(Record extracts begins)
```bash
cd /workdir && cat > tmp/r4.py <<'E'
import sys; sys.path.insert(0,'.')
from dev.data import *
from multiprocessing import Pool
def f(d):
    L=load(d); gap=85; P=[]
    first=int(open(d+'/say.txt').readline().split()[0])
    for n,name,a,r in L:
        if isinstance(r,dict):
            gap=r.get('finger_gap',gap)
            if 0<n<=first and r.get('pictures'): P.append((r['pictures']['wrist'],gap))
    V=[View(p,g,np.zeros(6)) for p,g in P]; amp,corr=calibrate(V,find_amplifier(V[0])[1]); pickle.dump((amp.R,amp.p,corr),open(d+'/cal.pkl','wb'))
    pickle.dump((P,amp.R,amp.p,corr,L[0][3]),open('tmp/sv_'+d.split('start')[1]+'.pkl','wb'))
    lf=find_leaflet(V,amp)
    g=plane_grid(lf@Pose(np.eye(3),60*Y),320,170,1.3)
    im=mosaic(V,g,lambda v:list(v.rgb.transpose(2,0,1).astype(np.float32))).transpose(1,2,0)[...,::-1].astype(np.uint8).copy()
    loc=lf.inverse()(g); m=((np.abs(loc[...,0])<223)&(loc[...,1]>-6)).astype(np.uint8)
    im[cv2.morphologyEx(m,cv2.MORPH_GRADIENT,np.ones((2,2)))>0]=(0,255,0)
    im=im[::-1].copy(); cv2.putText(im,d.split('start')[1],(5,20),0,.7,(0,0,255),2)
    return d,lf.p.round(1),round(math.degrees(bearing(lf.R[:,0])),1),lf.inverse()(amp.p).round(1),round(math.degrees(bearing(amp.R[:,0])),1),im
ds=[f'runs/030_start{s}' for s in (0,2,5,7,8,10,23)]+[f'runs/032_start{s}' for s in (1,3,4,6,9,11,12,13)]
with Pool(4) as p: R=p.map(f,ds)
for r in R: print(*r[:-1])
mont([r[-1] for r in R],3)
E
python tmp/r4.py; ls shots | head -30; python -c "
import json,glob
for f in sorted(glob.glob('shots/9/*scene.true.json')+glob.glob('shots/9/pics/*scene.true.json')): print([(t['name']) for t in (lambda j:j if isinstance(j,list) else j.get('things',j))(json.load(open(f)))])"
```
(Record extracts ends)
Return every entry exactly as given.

```bash
cd /workdir && cat > tmp/r4.py <<'E'
import sys; sys.path.insert(0,'.')
from dev.data import *
from multiprocessing import Pool
def f(d):
    L=load(d); gap=85; P=[]
    first=int(open(d+'/say.txt').readline().split()[0])
    for n,name,a,r in L:
        if isinstance(r,dict):
            gap=r.get('finger_gap',gap)
            if 0<n<=first and r.get('pictures'): P.append((r['pictures']['wrist'],gap))
    V=[View(p,g,np.zeros(6)) for p,g in P]; amp,corr=calibrate(V,find_amplifier(V[0])[1]); pickle.dump((amp.R,amp.p,corr),open(d+'/cal.pkl','wb'))
    pickle.dump((P,amp.R,amp.p,corr,L[0][3]),open('tmp/sv_'+d.split('start')[1]+'.pkl','wb'))
    lf=find_leaflet(V,amp)
    g=plane_grid(lf@Pose(np.eye(3),60*Y),320,170,1.3)
    im=mosaic(V,g,lambda v:list(v.rgb.transpose(2,0,1).astype(np.float32))).transpose(1,2,0)[...,::-1].astype(np.uint8).copy()
    loc=lf.inverse()(g); m=((np.abs(loc[...,0])<223)&(loc[...,1]>-6)).astype(np.uint8)
    im[cv2.morphologyEx(m,cv2.MORPH_GRADIENT,np.ones((2,2)))>0]=(0,255,0)
    im=im[::-1].copy(); cv2.putText(im,d.split('start')[1],(5,20),0,.7,(0,0,255),2)
    return d,lf.p.round(1),round(math.degrees(bearing(lf.R[:,0])),1),lf.inverse()(amp.p).round(1),round(math.degrees(bearing(amp.R[:,0])),1),im
ds=[f'runs/030_start{s}' for s in (0,2,5,7,8,10,23)]+[f'runs/032_start{s}' for s in (1,3,4,6,9,11,12,13)]
with Pool(4) as p: R=p.map(f,ds)
for r in R: print(*r[:-1])
mont([r[-1] for r in R],3)
E
python tmp/r4.py; ls shots | head -30; python -c "
import json,glob
for f in sorted(glob.glob('shots/9/*scene.true.json')+glob.glob('shots/9/pics/*scene.true.json')): print([(t['name']) for t in (lambda j:j if isinstance(j,list) else j.get('things',j))(json.load(open(f)))])"
```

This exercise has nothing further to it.